На этом исконном московском фоне под гул московских колоколов, под перезвон «сорока сороков», Алексей Ремизов написал когда-то своего «Петушка» – наивную, простую повесть о мальчике Петьке, у которого «на Ильин день корова пятиалтынный съела», у которого был пречудный змей, летавший повьше облаков ходячих. – о Петьке, который бедокурил с утра до ночи и который трагически кончил жизнь свою по простой случайности под пулей, под шальной пулей, прорезавшей московский фабричный воздух, где-то за Сухаревкой, у Хишинской фабрики в тревожные дни сумбурного 1906 года.

– «…с разорванной грудью, пробитым сердцем, окоченелого вернули Петьку в подвал к бабушке» <2> – так и заканчивается эта простая сказочка Алексея Ремизова, о которой я хочу напомнить сегодня читателю.

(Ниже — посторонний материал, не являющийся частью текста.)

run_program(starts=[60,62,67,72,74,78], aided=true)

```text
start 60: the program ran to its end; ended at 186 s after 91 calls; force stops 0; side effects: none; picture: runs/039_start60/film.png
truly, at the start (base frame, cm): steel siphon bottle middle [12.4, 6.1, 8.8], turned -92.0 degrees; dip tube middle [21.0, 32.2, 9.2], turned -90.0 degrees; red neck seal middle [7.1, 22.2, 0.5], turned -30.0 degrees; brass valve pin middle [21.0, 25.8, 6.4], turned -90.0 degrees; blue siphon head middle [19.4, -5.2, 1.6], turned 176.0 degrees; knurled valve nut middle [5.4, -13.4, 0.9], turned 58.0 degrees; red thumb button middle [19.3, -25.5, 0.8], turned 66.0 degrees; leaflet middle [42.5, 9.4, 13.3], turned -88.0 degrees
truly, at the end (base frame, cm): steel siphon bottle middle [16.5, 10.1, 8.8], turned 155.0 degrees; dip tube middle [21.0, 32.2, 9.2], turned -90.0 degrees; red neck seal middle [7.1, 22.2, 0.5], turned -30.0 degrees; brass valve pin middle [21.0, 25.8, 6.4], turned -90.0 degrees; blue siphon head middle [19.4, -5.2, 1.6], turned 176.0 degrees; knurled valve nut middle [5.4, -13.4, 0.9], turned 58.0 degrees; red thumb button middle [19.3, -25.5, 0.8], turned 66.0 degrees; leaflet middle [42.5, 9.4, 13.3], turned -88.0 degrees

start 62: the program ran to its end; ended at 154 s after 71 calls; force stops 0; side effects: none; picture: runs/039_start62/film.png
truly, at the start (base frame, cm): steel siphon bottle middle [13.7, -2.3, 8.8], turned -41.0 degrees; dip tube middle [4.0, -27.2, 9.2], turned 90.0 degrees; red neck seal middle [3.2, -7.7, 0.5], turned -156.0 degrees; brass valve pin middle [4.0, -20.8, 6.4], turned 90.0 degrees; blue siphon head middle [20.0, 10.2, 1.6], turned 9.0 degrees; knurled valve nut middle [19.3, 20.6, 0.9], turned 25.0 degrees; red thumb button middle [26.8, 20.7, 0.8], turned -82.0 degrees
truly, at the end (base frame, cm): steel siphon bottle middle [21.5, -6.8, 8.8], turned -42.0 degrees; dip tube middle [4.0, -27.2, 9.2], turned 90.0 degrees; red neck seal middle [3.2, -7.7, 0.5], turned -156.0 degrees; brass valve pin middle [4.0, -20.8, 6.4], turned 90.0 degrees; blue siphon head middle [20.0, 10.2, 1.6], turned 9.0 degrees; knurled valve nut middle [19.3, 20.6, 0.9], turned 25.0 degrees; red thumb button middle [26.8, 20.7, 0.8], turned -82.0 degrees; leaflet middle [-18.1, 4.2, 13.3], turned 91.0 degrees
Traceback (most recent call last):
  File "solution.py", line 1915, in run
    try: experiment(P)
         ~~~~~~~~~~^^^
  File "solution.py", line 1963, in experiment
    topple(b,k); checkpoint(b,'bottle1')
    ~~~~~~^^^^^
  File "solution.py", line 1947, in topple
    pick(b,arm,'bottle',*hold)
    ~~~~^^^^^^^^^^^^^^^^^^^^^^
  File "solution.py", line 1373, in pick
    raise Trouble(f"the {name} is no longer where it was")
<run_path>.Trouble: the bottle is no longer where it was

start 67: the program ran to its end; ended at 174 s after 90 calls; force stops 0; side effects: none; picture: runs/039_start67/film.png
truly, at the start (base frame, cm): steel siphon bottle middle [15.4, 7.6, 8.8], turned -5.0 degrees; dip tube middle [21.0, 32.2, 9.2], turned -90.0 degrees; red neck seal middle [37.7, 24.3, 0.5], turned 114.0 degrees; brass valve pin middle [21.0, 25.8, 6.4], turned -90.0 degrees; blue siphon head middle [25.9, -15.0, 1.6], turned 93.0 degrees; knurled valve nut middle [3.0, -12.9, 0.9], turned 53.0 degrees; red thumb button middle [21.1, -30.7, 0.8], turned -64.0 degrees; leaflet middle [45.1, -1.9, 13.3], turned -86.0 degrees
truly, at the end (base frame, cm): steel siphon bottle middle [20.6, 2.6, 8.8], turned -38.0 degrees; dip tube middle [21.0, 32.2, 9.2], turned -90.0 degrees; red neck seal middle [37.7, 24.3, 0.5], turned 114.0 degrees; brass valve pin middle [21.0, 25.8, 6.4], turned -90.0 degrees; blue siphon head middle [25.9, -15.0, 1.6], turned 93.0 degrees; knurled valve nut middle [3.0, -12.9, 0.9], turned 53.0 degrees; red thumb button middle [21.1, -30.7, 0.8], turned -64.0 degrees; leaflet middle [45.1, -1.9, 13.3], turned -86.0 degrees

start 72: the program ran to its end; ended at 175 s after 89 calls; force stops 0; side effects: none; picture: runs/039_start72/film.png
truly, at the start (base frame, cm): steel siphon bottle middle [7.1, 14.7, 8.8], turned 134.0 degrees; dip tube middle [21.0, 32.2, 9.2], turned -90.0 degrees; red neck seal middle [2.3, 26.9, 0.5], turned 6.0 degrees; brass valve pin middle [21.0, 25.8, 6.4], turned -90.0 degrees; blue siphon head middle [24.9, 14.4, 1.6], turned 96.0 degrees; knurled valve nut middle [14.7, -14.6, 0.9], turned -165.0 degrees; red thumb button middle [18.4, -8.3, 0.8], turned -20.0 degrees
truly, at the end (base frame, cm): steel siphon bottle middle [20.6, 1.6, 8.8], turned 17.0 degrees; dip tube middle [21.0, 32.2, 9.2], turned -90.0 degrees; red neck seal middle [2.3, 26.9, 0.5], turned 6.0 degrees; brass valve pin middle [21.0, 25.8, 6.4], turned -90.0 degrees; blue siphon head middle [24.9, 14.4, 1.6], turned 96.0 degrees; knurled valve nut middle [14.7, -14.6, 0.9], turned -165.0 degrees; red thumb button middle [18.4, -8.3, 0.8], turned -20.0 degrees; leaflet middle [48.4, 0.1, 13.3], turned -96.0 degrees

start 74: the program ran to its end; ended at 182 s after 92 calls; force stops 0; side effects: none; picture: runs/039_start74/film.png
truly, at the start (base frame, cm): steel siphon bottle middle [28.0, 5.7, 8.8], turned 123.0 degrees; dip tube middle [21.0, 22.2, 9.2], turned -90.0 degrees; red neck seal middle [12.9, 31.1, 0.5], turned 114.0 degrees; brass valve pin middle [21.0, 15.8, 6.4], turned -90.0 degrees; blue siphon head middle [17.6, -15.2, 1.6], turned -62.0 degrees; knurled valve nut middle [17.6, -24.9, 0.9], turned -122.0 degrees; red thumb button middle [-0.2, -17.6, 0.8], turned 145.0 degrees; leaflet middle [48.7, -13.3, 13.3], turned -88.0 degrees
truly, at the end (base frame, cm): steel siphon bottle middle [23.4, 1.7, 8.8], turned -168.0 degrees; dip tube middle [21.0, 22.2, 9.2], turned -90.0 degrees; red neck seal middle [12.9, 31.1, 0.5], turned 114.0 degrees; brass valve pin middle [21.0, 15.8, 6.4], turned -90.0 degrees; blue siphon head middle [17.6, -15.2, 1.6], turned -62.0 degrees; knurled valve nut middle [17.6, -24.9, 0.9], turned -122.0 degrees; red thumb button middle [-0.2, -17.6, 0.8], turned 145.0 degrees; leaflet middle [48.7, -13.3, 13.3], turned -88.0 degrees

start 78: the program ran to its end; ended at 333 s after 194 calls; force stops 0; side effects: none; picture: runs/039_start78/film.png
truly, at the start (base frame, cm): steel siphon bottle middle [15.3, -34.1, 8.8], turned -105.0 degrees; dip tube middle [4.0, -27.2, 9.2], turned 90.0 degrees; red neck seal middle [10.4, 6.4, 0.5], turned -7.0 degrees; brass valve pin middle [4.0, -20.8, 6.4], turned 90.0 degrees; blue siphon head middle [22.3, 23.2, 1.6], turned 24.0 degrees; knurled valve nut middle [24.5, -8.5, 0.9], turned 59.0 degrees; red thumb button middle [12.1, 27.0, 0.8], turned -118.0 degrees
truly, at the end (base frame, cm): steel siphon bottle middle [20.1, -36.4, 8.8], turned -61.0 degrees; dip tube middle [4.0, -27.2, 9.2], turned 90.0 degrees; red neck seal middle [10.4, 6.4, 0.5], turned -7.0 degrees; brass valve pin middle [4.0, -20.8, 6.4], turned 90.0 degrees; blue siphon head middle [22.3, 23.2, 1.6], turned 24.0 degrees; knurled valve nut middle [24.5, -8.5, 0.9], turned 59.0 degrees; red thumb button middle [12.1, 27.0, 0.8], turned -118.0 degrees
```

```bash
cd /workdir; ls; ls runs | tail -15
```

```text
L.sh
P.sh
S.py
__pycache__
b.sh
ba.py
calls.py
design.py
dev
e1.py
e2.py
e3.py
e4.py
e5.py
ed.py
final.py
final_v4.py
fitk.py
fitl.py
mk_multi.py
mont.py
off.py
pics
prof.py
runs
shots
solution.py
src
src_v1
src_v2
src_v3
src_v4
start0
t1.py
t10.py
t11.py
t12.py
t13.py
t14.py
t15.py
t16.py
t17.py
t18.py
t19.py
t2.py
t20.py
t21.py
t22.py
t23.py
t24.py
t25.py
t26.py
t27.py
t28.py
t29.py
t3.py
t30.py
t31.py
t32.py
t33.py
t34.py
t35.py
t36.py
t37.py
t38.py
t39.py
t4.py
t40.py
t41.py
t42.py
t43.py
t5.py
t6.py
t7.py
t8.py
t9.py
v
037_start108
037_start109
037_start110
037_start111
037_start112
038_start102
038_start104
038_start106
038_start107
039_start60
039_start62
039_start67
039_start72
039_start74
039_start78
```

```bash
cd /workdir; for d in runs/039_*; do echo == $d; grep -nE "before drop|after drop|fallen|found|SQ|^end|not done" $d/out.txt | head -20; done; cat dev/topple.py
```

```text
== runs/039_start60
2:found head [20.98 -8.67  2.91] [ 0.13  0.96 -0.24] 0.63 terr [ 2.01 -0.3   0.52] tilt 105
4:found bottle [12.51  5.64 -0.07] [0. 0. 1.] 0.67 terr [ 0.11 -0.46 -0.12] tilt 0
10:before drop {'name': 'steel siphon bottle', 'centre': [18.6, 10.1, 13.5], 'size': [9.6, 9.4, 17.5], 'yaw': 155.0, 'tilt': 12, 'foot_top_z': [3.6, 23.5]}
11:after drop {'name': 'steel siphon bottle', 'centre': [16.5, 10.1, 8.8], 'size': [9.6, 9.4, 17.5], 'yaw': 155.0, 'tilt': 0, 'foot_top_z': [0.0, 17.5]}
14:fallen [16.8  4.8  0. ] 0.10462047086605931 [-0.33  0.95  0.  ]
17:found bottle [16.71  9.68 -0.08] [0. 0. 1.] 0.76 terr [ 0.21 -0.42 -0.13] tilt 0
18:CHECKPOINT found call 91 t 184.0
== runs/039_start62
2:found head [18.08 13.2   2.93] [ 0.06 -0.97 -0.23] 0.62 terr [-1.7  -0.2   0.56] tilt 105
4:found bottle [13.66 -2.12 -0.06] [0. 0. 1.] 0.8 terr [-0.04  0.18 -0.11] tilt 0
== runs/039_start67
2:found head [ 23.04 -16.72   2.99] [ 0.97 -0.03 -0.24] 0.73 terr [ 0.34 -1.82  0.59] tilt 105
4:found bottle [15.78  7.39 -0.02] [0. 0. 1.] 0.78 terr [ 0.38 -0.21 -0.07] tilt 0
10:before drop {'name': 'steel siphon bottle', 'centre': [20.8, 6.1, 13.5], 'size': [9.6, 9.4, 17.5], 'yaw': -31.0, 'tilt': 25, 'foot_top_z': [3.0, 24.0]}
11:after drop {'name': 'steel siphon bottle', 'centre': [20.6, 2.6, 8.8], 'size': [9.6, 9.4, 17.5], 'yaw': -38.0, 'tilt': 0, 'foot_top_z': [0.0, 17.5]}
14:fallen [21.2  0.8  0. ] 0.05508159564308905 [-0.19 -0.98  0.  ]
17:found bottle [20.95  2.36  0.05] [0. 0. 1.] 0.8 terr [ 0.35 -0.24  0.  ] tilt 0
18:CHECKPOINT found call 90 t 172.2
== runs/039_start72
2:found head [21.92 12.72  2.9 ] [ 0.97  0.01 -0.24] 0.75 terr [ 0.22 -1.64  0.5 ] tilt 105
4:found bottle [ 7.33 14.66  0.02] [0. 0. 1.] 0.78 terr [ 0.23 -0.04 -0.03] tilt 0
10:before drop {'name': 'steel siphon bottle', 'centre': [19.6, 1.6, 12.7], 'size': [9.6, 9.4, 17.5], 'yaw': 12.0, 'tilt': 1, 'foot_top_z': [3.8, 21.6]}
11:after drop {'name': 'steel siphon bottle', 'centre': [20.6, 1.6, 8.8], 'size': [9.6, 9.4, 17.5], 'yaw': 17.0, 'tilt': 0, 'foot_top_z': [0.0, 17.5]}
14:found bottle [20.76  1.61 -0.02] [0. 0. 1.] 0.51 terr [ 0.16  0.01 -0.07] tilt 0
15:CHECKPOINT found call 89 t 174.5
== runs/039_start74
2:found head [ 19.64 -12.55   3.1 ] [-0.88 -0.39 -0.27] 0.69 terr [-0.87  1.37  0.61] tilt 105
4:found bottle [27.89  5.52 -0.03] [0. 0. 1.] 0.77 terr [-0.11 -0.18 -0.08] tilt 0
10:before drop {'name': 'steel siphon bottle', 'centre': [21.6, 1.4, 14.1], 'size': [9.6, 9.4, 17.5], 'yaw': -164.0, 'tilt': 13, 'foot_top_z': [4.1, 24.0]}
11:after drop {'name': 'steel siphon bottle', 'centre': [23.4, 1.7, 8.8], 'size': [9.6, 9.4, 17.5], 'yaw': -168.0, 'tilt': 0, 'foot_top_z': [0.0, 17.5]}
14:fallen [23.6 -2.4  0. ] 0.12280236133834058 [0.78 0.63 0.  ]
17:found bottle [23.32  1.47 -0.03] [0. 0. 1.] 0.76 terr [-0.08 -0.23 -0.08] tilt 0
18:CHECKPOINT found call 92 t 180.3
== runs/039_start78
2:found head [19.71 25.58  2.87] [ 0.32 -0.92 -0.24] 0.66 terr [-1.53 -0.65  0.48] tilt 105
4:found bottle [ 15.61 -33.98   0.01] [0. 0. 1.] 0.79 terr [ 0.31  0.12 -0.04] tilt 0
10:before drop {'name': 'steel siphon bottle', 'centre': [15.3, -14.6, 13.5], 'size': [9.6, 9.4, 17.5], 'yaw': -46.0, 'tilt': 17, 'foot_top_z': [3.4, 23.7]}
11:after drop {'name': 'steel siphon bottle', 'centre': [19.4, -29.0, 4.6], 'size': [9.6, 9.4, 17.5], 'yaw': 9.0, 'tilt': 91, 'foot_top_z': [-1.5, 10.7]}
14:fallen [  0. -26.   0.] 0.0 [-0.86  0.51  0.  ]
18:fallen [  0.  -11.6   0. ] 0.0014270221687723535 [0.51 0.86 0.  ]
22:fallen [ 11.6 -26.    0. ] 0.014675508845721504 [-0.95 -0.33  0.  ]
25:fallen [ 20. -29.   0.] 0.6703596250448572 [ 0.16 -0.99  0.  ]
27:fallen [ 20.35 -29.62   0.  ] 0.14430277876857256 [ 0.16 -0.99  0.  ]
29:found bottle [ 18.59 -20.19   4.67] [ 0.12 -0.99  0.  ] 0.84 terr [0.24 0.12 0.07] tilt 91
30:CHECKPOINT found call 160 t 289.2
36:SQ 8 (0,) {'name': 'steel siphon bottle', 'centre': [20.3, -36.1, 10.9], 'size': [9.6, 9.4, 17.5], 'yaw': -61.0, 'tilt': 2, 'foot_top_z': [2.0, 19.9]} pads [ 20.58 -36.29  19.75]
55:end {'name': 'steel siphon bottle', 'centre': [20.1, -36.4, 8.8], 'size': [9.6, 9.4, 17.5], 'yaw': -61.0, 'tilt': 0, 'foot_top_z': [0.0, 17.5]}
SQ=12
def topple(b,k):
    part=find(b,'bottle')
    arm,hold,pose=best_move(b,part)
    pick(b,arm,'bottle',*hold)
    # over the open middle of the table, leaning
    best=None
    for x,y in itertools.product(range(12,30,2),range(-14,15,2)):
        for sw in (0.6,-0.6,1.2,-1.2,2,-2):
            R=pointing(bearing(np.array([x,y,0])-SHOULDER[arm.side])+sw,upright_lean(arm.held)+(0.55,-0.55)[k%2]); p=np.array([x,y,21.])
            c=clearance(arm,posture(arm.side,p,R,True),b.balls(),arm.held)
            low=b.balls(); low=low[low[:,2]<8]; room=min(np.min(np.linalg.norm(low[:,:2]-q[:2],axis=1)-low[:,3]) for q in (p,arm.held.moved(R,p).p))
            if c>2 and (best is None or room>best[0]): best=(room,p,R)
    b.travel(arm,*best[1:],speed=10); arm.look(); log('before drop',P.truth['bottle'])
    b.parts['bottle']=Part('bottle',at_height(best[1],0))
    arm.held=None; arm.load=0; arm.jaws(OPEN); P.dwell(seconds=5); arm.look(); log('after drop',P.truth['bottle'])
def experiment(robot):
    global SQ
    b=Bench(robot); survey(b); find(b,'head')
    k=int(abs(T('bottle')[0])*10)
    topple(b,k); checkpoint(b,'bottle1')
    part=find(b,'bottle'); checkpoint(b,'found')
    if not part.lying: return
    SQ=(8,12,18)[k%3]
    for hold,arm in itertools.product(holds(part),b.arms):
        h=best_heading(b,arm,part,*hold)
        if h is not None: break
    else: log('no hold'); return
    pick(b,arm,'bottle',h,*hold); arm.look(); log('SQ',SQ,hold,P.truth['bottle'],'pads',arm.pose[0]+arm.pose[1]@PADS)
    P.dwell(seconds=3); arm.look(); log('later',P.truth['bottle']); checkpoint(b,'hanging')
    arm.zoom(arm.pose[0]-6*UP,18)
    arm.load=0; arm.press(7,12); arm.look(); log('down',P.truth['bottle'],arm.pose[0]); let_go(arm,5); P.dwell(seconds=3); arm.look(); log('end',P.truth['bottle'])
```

<2> Cр. цитату: Там же. С. 565.

 – «По неведомым путям, нечуемым, шла, наступала беда на русский народ, беспощадная, неумолимая, немилосердная, загнала его в чужие дальние земли к чужому народу и там разметала на позор и глумление, вывела в неродный Океан и там потопила грознее бури непроносной грозы, и темная, ненасытная из чужой желтой земли шла, подступила к самому сердцу, в облихованную горе-горькую землю, на Москву-реку.

По грехам ли нашим, как любила говорить бабушка, в вразумление ли неразумению, как говаривал братец босой из чайной с Зацепы от Фрола и Лавры, или за всего мира безумное молчание свое, русская земля, русский народ, онемевший, безгласный, некрепкий, еще и еще раз караемый, отбыв три беды, отдавался на новую напасть.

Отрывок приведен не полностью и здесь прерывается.